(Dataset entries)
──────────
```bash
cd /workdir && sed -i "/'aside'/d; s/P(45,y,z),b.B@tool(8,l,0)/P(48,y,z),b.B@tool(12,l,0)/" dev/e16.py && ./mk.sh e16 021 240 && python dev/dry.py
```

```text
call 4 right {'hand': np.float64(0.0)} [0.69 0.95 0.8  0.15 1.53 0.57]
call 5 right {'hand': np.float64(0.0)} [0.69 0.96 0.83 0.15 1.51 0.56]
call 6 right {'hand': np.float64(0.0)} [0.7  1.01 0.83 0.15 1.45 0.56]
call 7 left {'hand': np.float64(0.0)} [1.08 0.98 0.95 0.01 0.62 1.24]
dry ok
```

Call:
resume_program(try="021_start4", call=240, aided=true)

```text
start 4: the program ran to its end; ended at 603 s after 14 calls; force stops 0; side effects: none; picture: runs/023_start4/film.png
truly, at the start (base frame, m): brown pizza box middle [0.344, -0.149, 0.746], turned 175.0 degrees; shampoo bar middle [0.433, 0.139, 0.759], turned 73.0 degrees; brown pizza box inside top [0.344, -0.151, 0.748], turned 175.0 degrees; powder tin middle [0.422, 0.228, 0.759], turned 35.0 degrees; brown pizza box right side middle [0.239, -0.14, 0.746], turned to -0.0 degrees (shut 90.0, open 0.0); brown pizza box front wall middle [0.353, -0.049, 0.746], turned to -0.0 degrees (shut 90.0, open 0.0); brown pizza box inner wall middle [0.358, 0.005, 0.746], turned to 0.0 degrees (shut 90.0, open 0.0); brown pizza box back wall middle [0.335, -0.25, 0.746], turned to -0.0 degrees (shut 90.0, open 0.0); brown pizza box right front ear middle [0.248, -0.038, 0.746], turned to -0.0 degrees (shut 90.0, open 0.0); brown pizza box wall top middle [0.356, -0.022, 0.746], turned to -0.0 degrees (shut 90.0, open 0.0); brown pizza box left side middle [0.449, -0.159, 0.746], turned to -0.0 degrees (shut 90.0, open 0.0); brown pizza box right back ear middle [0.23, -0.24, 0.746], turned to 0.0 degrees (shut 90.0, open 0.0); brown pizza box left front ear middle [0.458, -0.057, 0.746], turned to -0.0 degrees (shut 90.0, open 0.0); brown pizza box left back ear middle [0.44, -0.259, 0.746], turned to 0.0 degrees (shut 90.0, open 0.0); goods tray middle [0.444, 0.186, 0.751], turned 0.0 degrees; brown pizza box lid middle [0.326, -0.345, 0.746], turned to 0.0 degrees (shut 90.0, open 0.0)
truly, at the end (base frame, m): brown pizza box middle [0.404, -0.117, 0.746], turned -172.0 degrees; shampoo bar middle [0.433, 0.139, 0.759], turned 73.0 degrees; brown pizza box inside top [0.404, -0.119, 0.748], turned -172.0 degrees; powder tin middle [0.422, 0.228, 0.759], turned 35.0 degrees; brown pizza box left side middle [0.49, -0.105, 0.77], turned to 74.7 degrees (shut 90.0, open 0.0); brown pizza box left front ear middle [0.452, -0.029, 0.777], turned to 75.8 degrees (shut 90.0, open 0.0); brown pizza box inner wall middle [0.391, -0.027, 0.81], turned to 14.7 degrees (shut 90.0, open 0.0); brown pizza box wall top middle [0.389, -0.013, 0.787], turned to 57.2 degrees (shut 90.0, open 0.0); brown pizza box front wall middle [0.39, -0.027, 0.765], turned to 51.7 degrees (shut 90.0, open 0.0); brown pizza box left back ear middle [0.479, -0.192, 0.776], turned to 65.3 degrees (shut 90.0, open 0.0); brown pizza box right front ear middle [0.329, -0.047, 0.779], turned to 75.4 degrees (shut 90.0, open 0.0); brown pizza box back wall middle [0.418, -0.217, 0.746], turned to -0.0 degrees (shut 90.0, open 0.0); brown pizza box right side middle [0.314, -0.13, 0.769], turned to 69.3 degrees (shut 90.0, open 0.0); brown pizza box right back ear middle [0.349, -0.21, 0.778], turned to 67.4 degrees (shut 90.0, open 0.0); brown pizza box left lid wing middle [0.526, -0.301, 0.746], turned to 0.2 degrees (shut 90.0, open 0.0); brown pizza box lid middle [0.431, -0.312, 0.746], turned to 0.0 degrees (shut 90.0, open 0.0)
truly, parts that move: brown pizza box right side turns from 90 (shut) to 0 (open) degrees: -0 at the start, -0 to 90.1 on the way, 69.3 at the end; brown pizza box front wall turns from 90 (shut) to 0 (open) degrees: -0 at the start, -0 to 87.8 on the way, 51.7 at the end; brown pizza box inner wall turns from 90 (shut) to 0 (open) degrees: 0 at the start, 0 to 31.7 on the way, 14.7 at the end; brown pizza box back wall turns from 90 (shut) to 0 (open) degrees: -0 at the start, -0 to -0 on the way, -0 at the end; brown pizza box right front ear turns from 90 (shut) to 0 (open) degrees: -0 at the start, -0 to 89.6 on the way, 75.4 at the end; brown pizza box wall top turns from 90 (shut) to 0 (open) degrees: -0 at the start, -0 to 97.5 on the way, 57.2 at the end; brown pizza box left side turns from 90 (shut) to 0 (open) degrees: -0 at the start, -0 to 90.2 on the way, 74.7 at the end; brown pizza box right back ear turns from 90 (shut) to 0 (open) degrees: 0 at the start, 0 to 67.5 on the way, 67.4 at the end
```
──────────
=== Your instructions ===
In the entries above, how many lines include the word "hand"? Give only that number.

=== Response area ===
4